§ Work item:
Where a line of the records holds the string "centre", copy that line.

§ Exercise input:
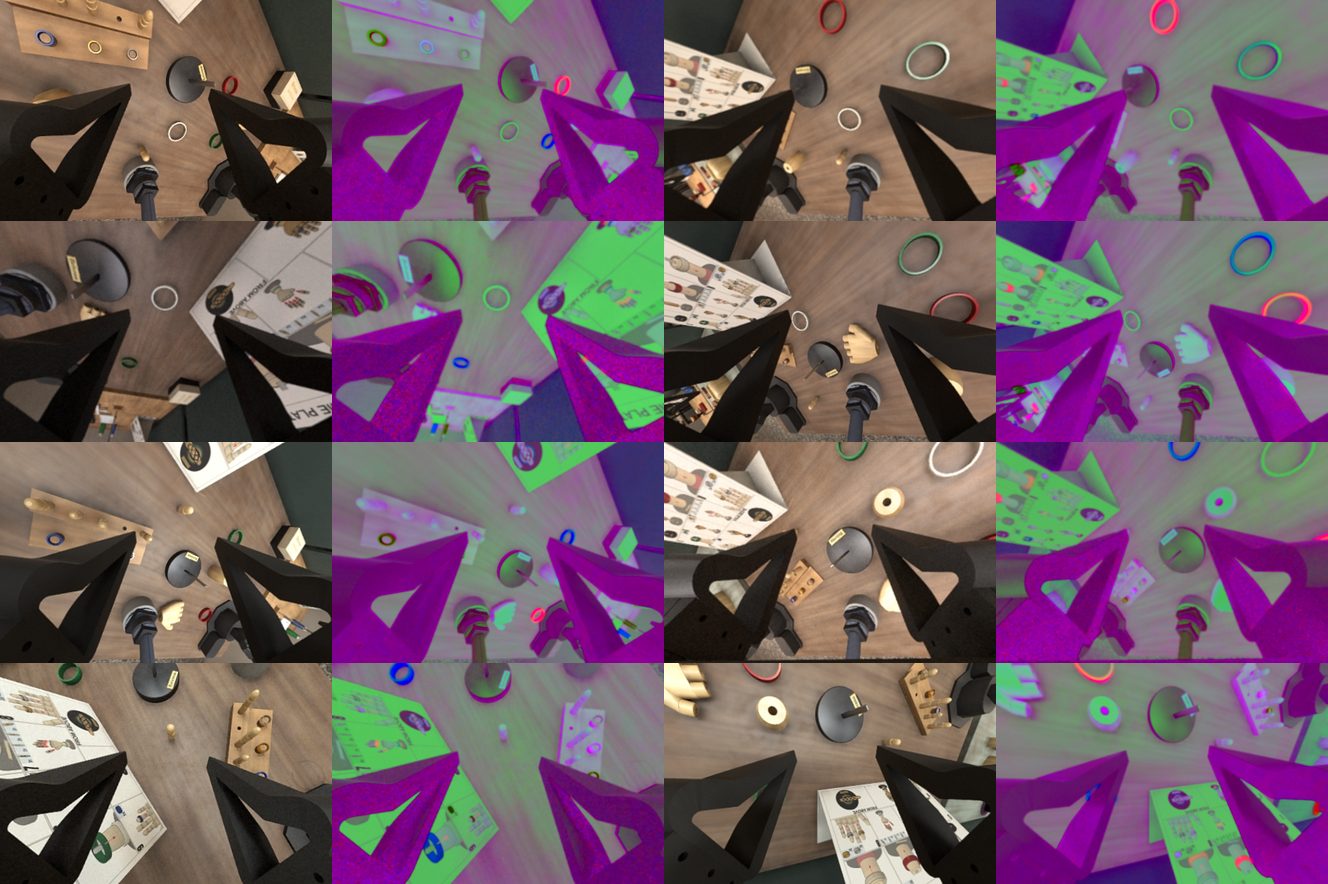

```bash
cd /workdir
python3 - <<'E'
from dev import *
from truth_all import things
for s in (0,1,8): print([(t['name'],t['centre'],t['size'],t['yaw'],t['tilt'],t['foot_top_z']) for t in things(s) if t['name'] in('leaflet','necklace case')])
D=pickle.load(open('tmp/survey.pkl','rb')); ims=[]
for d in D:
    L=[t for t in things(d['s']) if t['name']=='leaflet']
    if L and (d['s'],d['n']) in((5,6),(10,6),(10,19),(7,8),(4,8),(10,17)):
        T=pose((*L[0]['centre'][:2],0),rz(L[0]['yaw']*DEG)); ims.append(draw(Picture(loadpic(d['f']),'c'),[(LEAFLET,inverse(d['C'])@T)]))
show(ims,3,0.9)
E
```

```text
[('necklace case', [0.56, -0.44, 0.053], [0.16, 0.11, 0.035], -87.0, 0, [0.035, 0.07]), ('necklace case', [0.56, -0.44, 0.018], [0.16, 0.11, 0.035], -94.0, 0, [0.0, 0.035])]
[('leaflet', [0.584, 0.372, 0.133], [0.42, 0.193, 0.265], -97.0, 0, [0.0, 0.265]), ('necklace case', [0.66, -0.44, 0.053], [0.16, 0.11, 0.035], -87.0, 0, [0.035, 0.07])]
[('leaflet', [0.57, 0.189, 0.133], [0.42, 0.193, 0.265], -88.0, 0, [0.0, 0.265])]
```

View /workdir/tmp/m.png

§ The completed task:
for s in (0,1,8): print([(t['name'],t['centre'],t['size'],t['yaw'],t['tilt'],t['foot_top_z']) for t in things(s) if t['name'] in('leaflet','necklace case')])
        T=pose((*L[0]['centre'][:2],0),rz(L[0]['yaw']*DEG)); ims.append(draw(Picture(loadpic(d['f']),'c'),[(LEAFLET,inverse(d['C'])@T)]))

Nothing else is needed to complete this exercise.